November 06, 2022 / 5:30 PM
During the opening of the UN's COP27 climate summit in the Red Sea resort of Sharm el-Sheikh, Egypt
Sharjah 24 – AFP: The UN's COP27 climate summit kicked off Sunday in Egypt with warnings against backsliding on efforts to cut emissions and calls for rich nations to compensate poor countries after a year of extreme weather disasters.
Just in the past few months, climate-induced catastrophes have killed thousands, displaced millions and cost billions in damages across the world.

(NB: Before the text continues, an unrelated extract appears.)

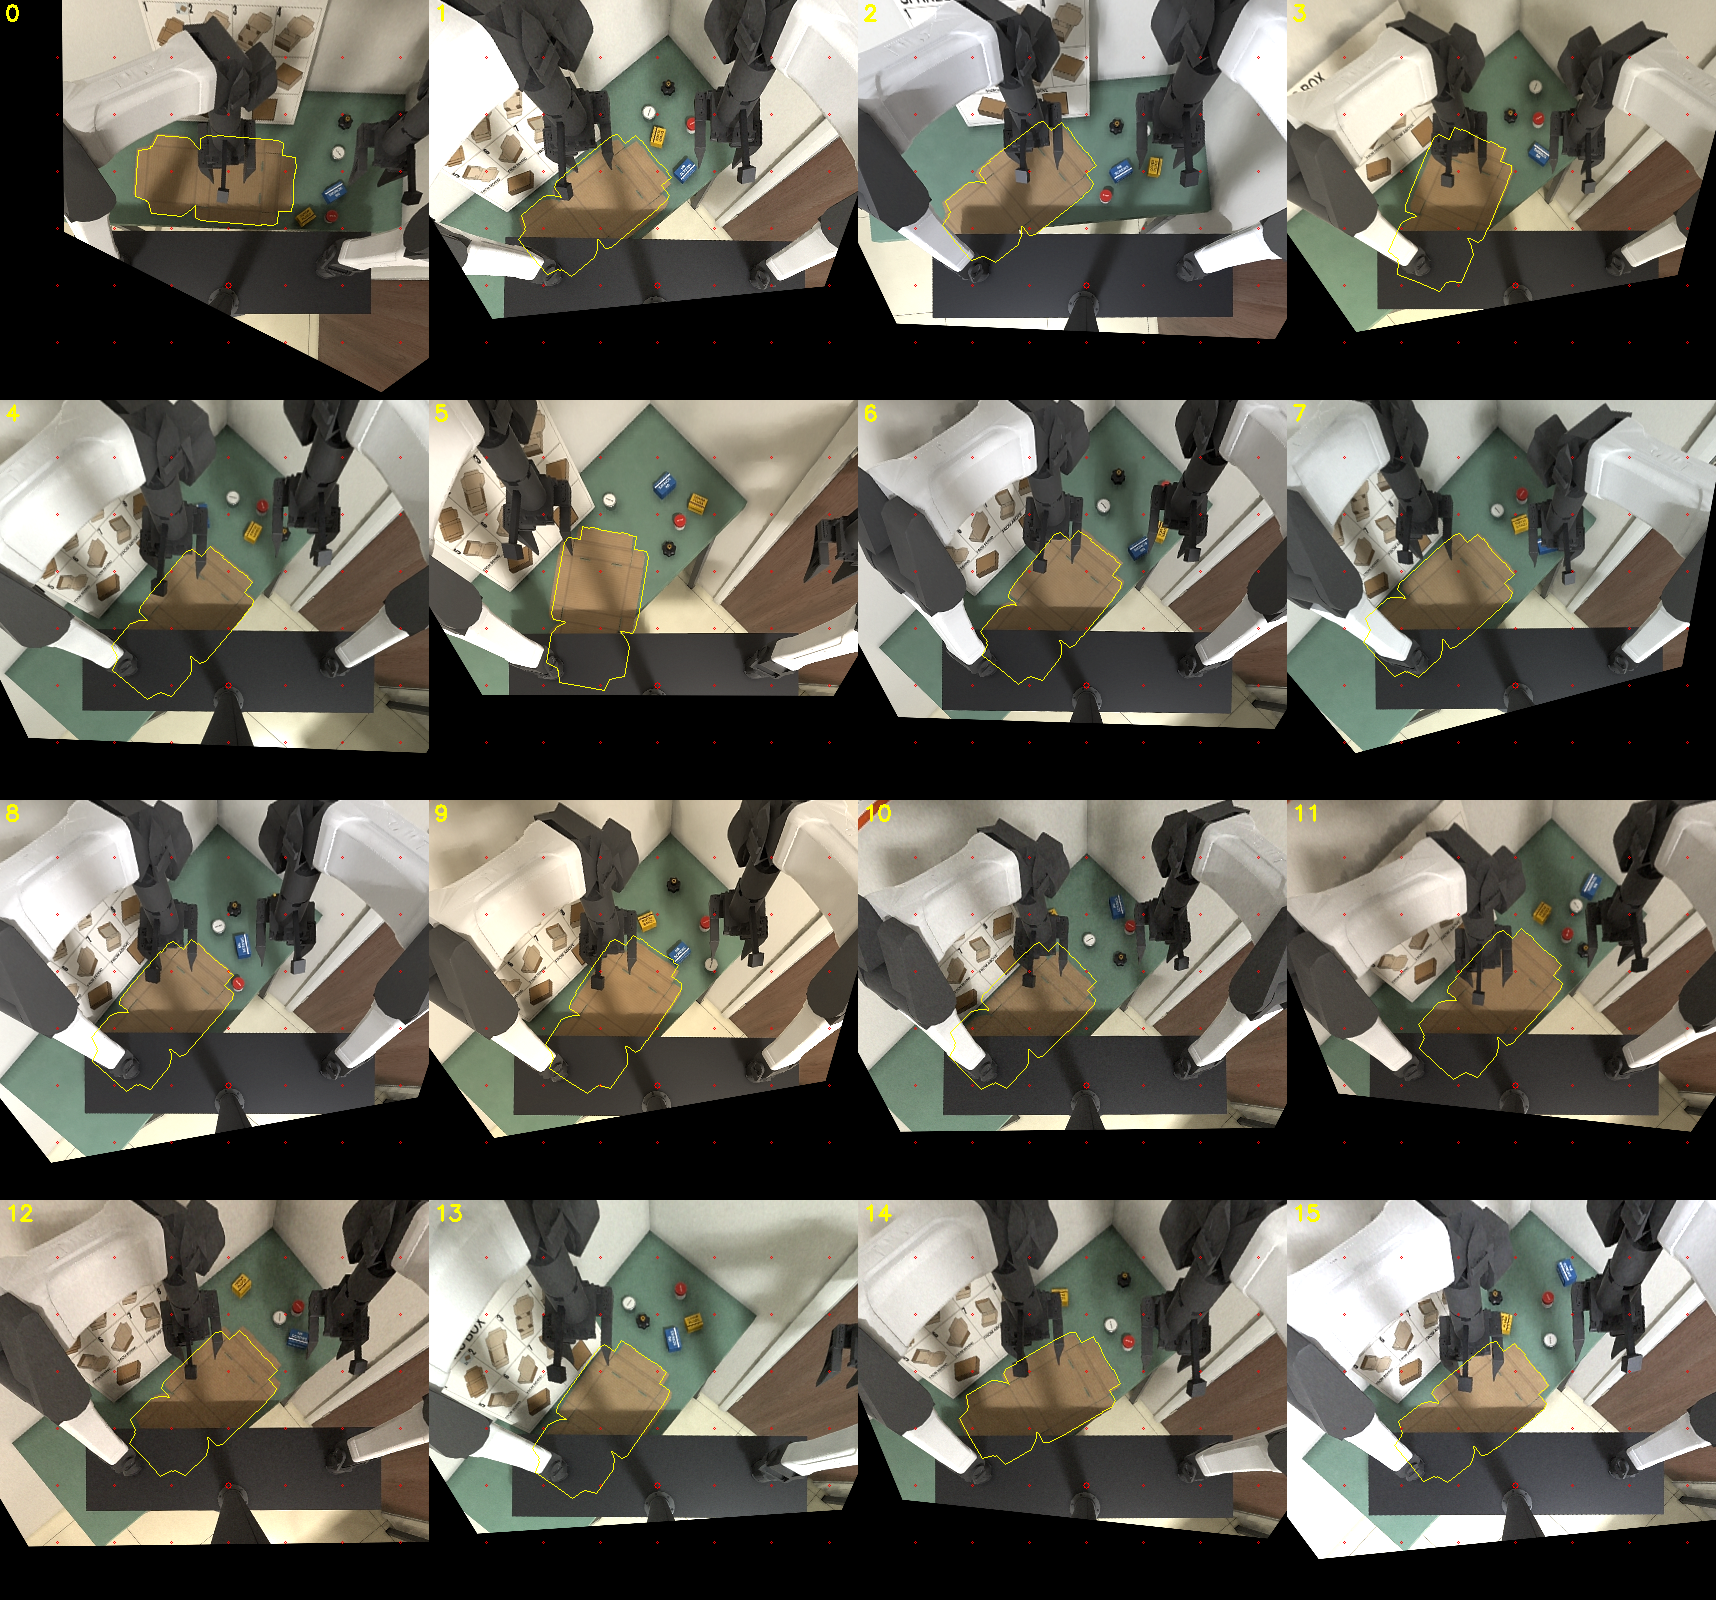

Massive floods devastated swaths of Pakistan and Nigeria, droughts worsened in Africa and the western United States, cyclones whipped the Caribbean, and unprecedented heatwaves seared three continents.

The conference in the Red Sea resort of Sharm el-Sheikh comes in a fraught year marked by Russia's war on Ukraine, an energy crunch, soaring inflation and the lingering effects from the Covid pandemic.

But Simon Stiell, the UN's climate change executive secretary, said he would not be a "custodian of backsliding" on the goal of slashing greenhouse emissions 45 percent by 2030 to cap global warming at 1.5 degrees Celsius above late-19th-century levels.

Current trends would see carbon pollution increase 10 percent by the end of the decade and Earth's surface heat up 2.8C, according to findings unveiled last week.

Promises made under the 2015 Paris Agreement would, if kept, only shave off a few tenths of a degree.

In a dire warning, the UN's World Meteorological Organization said the past eight years are on track to be the eight warmest on record, with an acceleration in sea level rise, glacier melt and heatwaves.

"As COP27 gets underway, our planet is sending a distress signal," UN chief Antonio Guterres said in a statement.

The COP27 summit will focus like never before on money -- a major sticking point that has soured relations between countries that got rich burning fossil fuels and the poorer ones suffering from the worst consequences of climate change.

Delegates agreed on Sunday to put the "loss and damage" issue on the COP27 agenda, a first step toward what are sure to be fraught discussions.

Inclusion of the agenda item "reflects a sense of solidarity and empathy for the suffering of the victims of climate induced disasters," said COP27 president Sameh Shoukry of Egypt.

"We all owe a debt of gratitude to activists and civil society organisations who have persistently demanded the space to discuss funding for loss and damage," he said to applause.

Shoukry also noted that rich nations have not fulfilled a separate pledge to deliver $100 billion per year to help developing countries green their economies and build resilience against future climate change.

He also lamented that most climate financing is based on loans.

"We do not have the luxury to continue this way. We have to change our approaches to this existential threat," he said, calling for solutions that "prove we are serious about not leaving anyone behind".

After the first day of talks, more than 120 world leaders will join the summit on Monday and Tuesday.